Feeling isolated while occupying a place of privilege is toxic. It damages relationships and communities. When those in power are struggling and feeling isolated, they often blame others. They tend to push away family, demonize groups of people that are different from them, or, in some instances, become angry and violent. Instead of seeking help, they inflict their pain on those with less power and privilege.


There are many reasons why marriages fall apart or people are emotionally cut off from family. But in my work as a therapist, I often see straight white men use their pain to push away, blame or hurt others.


They often justify these actions by clinging to the idea that they don’t need anyone – but they desperately fear being alone. They often can list off the things that those around them need to change – but are terrified to look at their own actions. They often feel entitled to what they have – but don’t see how others made it possible.
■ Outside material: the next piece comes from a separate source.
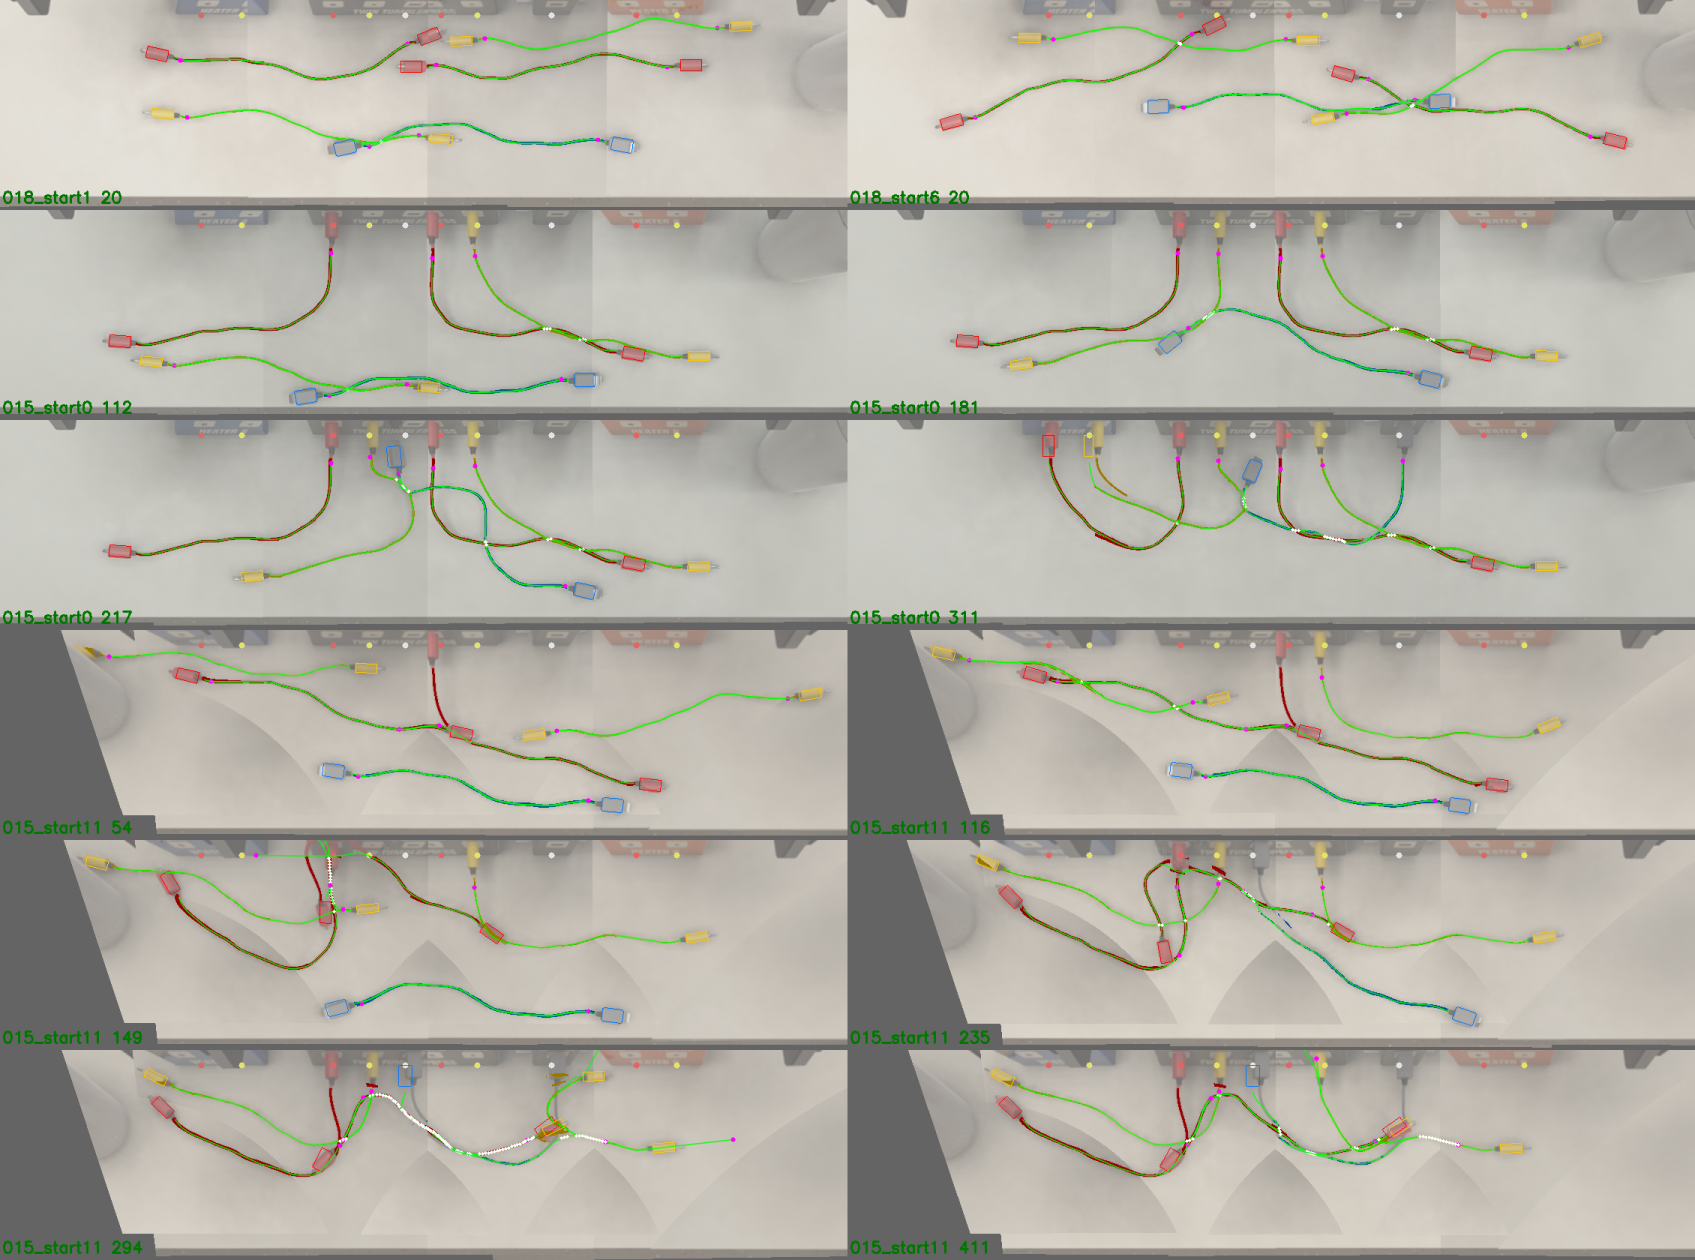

It doesn’t have to be this way. In fact, when we engage in the hard work of forming connections, taking responsibility and using privilege to lift others, we don’t lose our individuality – we gain more. If we really want the freedom that rugged individualism supposedly offers, we need to abandon this myth. Real individualism comes when we create relationships and communities that love and support each other. When we feel connected, when we are seen and valued for who we really are, we are able to be ourselves and explore the world around us.